Scott Walker's recall victory in Wisconsin has been described on both sides as a turning point in the fight between labor and conservatives. But while the governor soaks up the GOP praise that's been heaped on him since his win, it's still unclear how many gubernatorial candidates will openly follow Walker's lead.
Two Republican hopefuls in states that, like Wisconsin, went strongly for President Obama in 2008, are taking very divergent paths in how their campaigns are handling Walker's ascendance.
In Washington, Attorney General Rob McKenna, the leading GOP candidate in the open governor's race, is rapidly distancing himself from Walker's crackdown on collective bargaining rights for public-sector unions.
"Collective bargaining isn't the problem in our state. It's the people doing the bargaining who have been the problem," McKenna said in a recent interview, pledging to be a better negotiator than his opponents.

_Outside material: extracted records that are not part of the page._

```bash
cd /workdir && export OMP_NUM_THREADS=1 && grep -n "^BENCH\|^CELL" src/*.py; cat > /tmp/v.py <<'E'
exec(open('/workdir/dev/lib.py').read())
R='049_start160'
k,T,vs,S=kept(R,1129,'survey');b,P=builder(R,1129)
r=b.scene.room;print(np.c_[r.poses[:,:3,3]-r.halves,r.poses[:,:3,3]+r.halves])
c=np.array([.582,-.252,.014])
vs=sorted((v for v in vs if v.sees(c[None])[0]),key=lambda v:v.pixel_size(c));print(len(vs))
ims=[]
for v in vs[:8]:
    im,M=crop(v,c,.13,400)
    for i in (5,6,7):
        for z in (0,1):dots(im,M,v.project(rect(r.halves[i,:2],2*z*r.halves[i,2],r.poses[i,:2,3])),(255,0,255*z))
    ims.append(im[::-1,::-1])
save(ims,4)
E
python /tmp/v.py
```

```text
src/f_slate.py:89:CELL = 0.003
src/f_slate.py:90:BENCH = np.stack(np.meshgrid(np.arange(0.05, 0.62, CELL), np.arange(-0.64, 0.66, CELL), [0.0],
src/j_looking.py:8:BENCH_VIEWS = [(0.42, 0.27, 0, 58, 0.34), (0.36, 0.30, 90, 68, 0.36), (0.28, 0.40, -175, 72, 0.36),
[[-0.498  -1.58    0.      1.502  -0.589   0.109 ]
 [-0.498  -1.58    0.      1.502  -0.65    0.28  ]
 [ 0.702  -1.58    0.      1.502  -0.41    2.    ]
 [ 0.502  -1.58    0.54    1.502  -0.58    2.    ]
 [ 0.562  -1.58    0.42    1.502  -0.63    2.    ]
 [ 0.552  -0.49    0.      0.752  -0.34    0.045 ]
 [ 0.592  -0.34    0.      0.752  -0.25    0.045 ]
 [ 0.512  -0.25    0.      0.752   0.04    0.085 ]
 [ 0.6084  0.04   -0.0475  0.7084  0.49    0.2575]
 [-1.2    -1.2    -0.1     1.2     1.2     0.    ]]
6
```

McKenna sounded a similar note last year when the Wisconsin labor protests were in full swing, insisting that he'd talk to unions instead of "terrorizing them."
What's perhaps most surprising about his aggressive effort to keep Walker at arm's length is that he was hardly considered pro-labor until recently. In 2010, for example, McKenna said in a speech that collective bargaining rights for public-sector unions were "dangerous" and cited Franklin Roosevelt in opposing their existence. Despite McKenna's decisive shift over the last year, Democrats in the state are explicitly making the connection to Walker, telling voters on their party website, "If you love what Scott Walker's done to Wisconsin, you'll love Rob McKenna as our governor."
In New Hampshire, however, one of the Republican candidates for governor, Ovide LaMontagne, has been running in the opposite direction. This week, a Patch reporter quoted LaMontagne telling voters that he'd be "Scott Walker on steroids" if elected, prompting state Democrats to sound the alarm in a press release on Tuesday. A spokesman for LaMontagne did not respond to a request for clarification on his comment.
LaMontagne has not directly addressed the same collective-bargaining issues Walker took up, but he's made "right to work" legislation restricting unions' ability to attract new members a centerpiece of his campaign.
"I think we need to be a pro-growth, pro-business state and the best way to do it is to pass 'right to work,'" he told a gathering of Republicans last month, even as he acknowledged it was a "divisive issue" even within his own party. His candidate website lists passing such a law as one of his top priorities. If he were to succeed, he'd be the first governor in the Northeast to do so.
In general, candidates are mostly staying under the radar on Wisconsin's labor fight, focusing their message jobs and the economy much as the national candidates are today. It may be some time before the true impact of Walker's victory is felt - after all, even the Wisconsin governor himself didn't campaign on curtailing collective bargaining rights, raising the issue only after his election.